In yesterday’s blog post, I explained why the SPERT-7 Rule equates near certainty in the most likely outcome of a bell-shaped uncertainty with a 7% Ratio Scale Multiplier. In today’s post, I’ll explain why under a condition of great uncertainty surrounding the most likely outcome, the Ratio Scale Multiplier is 42% in the SPERT-7 Rule.
Some people question how you can have a 3-point estimate that has a lot of uncertainty surrounding the most likely outcome, though, so let’s deal with that.
If you have expert knowledge, historical data, benchmarks, research and the like, you’ll probably have pretty good confidence in what the most likely outcome is, and how likely that outcome is relative to any other outcome. But what if you don’t have expert knowledge, historical data, benchmarks or research? What if all you have is a vague guess?
Even with a vague guess, you can still guess what the most likely outcome will be, and what the minimum and maximum point-estimates are, too. You’ll probably be wrong; the actual outcome will probably not be what you expected. But that doesn’t mean you can’t estimate under a condition of great uncertainty about the most likely outcome!
The SPERT-7 Rule says that a Guesstimate occurs when you distribute 100 hypothetical trials over a 3-point estimate using a 33-34-33 split, where 34 trials are equal to the most likely outcome, and both the minimum and maximum point-estimate have 33 trials.
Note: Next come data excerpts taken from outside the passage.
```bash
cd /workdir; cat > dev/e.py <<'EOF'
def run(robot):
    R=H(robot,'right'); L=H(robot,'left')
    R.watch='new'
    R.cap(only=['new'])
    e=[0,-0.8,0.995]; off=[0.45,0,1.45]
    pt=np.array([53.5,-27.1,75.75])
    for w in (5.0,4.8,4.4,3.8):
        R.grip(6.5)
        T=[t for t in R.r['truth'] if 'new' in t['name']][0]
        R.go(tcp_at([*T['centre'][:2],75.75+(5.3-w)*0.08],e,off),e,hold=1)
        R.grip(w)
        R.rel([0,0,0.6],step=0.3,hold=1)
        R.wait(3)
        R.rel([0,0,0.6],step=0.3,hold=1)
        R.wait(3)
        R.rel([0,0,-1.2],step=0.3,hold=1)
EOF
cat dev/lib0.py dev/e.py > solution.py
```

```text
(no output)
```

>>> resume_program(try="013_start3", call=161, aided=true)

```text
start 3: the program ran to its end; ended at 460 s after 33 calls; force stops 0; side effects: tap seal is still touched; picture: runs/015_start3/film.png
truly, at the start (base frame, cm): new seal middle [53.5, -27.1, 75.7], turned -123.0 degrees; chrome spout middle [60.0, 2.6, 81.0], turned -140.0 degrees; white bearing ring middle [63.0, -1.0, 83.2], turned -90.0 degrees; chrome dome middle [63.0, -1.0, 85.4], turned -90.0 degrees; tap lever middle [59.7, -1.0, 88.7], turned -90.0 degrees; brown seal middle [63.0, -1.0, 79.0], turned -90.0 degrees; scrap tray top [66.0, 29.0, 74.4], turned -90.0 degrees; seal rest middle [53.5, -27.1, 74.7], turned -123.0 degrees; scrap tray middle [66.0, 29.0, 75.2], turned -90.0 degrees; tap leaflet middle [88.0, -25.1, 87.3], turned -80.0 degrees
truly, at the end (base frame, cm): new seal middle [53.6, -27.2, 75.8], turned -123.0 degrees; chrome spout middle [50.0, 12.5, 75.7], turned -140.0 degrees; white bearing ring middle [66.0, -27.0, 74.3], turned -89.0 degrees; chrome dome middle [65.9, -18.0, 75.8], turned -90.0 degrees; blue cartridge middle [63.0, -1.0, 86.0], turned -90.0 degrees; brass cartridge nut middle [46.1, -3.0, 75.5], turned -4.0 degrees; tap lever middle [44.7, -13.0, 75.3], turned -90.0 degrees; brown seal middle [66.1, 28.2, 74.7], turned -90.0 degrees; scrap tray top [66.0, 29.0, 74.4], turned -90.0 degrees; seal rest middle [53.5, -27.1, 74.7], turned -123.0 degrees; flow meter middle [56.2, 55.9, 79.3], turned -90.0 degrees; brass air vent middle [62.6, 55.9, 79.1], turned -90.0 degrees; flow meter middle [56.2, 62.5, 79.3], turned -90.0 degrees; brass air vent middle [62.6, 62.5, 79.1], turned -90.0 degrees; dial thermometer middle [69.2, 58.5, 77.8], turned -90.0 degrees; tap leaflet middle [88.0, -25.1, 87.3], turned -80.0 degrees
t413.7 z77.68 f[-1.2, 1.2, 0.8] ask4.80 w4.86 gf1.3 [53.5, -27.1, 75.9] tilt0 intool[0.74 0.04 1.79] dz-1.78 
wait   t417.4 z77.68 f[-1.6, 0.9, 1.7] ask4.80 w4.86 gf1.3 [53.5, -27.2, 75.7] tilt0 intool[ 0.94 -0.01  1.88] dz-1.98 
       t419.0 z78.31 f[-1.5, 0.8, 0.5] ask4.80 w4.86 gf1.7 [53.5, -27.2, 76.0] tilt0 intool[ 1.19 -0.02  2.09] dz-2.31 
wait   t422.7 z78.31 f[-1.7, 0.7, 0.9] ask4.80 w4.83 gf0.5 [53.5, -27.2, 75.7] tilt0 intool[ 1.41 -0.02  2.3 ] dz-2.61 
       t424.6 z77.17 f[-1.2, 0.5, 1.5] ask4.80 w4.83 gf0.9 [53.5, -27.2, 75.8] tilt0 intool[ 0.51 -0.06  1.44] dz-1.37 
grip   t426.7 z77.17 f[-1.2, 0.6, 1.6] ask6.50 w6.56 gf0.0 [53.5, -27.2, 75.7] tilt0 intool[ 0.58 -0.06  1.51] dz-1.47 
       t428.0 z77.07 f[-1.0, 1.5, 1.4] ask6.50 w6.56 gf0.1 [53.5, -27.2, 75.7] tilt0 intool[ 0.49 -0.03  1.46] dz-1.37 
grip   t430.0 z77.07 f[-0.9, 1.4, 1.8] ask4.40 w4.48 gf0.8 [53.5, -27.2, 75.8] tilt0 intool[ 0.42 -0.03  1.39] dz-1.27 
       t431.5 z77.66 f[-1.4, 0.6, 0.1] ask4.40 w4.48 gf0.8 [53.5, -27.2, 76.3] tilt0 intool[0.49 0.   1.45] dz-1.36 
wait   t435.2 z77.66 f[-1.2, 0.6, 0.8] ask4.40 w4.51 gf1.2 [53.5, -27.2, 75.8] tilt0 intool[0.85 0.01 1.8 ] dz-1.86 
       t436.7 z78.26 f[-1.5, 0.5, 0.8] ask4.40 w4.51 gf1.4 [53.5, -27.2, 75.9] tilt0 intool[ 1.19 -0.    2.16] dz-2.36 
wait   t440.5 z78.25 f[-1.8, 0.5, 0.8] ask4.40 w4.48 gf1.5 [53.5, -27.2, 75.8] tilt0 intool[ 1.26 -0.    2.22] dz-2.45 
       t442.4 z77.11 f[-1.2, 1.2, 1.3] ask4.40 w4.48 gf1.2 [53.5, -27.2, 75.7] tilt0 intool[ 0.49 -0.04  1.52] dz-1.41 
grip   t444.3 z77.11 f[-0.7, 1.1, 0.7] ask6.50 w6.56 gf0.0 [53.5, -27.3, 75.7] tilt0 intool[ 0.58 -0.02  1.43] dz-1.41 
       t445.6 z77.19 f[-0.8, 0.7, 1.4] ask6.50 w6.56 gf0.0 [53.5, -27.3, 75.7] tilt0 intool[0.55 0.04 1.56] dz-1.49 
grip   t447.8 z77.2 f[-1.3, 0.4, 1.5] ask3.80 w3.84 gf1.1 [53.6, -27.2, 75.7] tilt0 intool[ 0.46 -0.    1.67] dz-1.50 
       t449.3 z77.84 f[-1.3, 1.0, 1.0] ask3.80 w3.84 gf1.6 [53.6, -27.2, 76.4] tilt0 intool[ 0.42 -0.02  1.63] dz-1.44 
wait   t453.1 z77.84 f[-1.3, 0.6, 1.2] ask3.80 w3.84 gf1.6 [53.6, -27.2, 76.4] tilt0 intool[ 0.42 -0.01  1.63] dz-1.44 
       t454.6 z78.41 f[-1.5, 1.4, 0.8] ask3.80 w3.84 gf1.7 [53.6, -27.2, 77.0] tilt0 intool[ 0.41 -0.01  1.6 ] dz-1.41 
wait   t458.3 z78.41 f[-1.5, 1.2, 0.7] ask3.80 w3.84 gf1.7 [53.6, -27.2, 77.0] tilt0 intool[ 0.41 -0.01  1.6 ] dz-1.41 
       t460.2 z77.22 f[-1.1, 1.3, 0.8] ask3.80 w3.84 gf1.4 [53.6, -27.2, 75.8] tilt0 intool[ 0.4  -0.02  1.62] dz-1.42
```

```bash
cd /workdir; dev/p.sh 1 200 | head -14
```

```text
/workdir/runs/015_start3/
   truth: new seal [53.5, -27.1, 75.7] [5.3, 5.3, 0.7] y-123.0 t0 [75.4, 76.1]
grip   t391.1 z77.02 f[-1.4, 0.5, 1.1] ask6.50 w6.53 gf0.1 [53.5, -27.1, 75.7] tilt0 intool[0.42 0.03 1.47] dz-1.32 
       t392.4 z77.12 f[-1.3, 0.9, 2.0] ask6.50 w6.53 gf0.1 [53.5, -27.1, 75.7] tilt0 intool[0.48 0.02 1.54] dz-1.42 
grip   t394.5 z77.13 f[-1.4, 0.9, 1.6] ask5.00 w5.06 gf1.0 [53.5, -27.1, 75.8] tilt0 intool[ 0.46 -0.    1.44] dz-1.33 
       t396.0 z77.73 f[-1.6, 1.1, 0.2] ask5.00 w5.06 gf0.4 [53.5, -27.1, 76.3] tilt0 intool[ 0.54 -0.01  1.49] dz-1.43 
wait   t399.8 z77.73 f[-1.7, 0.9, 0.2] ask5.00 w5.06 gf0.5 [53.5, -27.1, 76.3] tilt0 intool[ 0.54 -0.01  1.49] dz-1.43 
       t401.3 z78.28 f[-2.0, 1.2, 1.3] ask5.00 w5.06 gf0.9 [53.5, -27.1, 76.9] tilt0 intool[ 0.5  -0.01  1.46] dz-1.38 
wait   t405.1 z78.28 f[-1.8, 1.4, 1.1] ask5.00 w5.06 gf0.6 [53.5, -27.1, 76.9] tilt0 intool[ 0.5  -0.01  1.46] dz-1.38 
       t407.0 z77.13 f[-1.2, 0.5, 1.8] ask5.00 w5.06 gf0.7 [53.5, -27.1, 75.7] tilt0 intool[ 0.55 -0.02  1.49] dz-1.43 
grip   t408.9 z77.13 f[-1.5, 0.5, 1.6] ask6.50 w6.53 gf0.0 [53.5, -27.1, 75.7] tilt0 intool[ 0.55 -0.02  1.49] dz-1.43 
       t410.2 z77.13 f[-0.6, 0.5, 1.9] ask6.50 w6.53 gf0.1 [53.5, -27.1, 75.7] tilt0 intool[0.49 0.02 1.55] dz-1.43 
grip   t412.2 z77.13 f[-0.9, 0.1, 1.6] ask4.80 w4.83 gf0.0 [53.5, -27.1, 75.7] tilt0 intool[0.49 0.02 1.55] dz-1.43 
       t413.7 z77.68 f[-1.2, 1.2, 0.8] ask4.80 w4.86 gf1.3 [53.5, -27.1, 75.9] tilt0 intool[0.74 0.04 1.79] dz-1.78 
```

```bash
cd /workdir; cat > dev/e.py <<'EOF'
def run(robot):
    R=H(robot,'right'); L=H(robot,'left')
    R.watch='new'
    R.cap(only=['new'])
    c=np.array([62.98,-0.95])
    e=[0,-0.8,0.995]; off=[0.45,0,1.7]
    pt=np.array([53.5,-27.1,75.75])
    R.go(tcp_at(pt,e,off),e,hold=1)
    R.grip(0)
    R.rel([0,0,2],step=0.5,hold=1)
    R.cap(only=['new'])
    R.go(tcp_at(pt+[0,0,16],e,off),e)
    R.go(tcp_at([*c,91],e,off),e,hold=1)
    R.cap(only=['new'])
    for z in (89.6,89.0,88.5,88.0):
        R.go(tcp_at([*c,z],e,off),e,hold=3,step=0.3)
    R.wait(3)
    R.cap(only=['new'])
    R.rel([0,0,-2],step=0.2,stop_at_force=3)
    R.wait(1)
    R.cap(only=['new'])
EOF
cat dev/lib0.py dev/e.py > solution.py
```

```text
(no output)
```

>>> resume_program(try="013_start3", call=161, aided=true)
Suppose we have a 3-point estimate of 60-120-180. If we place those 100 trials in Excel, in cells A1 to A100, then use the STDEV.P function, we get a standard deviation equal to 48.74. To calculate the ratio scale multiplier, divide the standard deviation (48.74) by the range (180-60); the result is 40.6% If we model a skewed normal curve, where the 3-point estimate is 60-120-240, though, the standard deviation using STDEV.P is 74.48, and the Statistical PERT ratio scale is then 41.3%, which is a little closer to the SPERT-7 Rule’s 42% for a condition of great uncertainty over the most likely outcome.
Instead of using a non-evenly-divisible-by-7 value (and breaking the continuity of the rule), the SPERT-7 Rule uses 42%, which is close enough to be useful in creating Statistical PERT estimates.